Well, he definitely didn’t look wounded anymore. Ginny couldn’t quite identify the look on his face, not before he was sweeping her up into his arms, practically spinning them around.
She half gasped, half laughed, burying her face in his throat as her arms wound around his neck.
When he’d finally set her back on her feet, arms still wrapped tightly around her, he rubbed his cheek against the top of her head.
Quietly, but still certain, he murmured, “I can wait.”
“Really,” she rasped, just enough disbelief in her tone to make him laugh.
“I’m not good at it,” he clarified, pulling away to look her in the eye, “but I can.”
Ginny believed him.
But if she remained cradled so securely in his arms for one more minute, she wasn’t sure she could wait. Reluctantly, she pulled away, her hands trailing across his neck and shoulders and chest before she finally disengaged.
“So what are we, then? While we wait. Friends?”
“I don’t know,” he admitted. “It’s not that I don’t want to be your friend, that I’m not your friend already, but I don’t know if I can keep myself from wanting to be more, too.”
“You’re not the only one who wants more, you know,” she replied, dry as the desert surrounding them.
“Well, as long as we’re on the same page.”
“Same page, old man,” Ginny affirmed, wanting to reach out and touch him again, but even the small taste she’d already gotten told her that was a dangerous path to tread.
Instead, she stuck out her hand.
Mike eyed her hand for a long moment before letting his gaze trail up to hers.
“Really?”
“C’mon, Lawson. Just shake on it.”
“What am I even shaking on?” he protested. “Waiting? ‘Til when?”
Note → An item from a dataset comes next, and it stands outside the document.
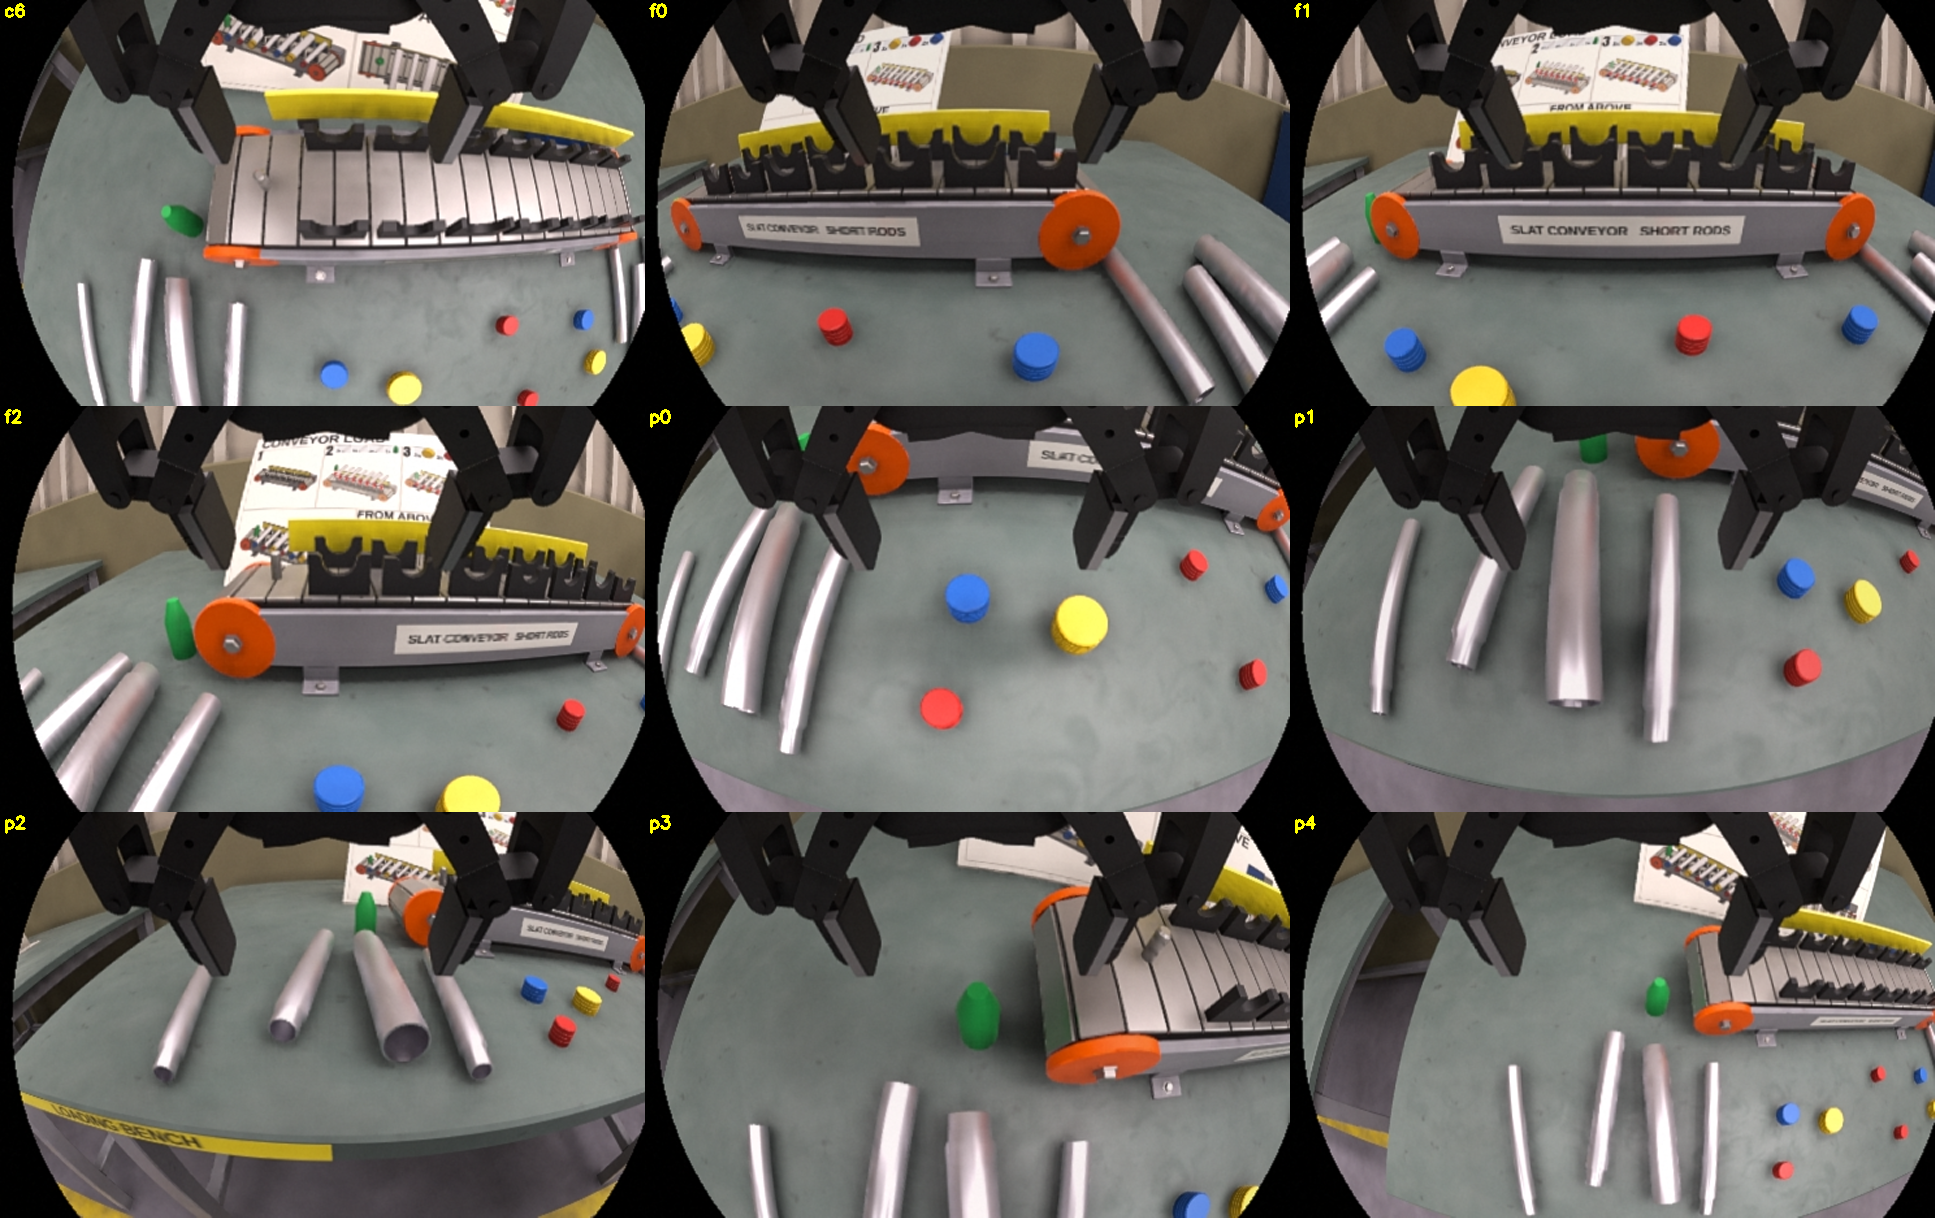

“We’ll know,” she replied, sounding more confident than she felt. At least her hand didn’t quiver, hanging in the air the way it did.
Mike took one more long look at her before finally clasping his (big, warm, callused) hand in hers and shaking to seal the deal. For a moment, neither released the other, their breath shuddering as Mike’s thumb caressed the back of her hand and her fingertips curled against his palm.
Finally, though, he offered her a single nod and pulled away.
Ginny nodded back, resisting the urge to curl her hand against her heart, hold the warmth of his grip against her as long as it was fresh in her memory.
Almost in sync, they both loosed gusty sighs, trading nearly shy smiles.
“Back inside?” he asked, calling attention to the falling dusk, the first stars beginning to twinkle into view overhead.
Ginny agreed easily enough, following him back to the patio to clean up the remnants of their dinner before heading into the kitchen. As they washed dishes side by side, their newfound understanding settled easily between them. It—and the feelings it involved—wasn’t exactly new even if giving voice to them was.
She still blew soap bubbles at him and he still flicked her with the dish towel, the same easy banter that they’d developed filling the air.
They were still Ginny and Mike.
Neither pretended it was anything other than a relief, trading brief, grateful grins.
If this was how waiting was going to be, then maybe it wouldn’t be quite so bad.
It took longer than either of them would’ve liked, with maybe more tension than either would’ve guessed, too, but eventually, the day came.
The day they both knew.
Ginny grinned at Mike and he was already grinning back.
“You ready for this?”
“Been ready for a long time.”
“Good.”
And that didn’t even begin to describe what they were together.
No. That was was nothing short of perfect.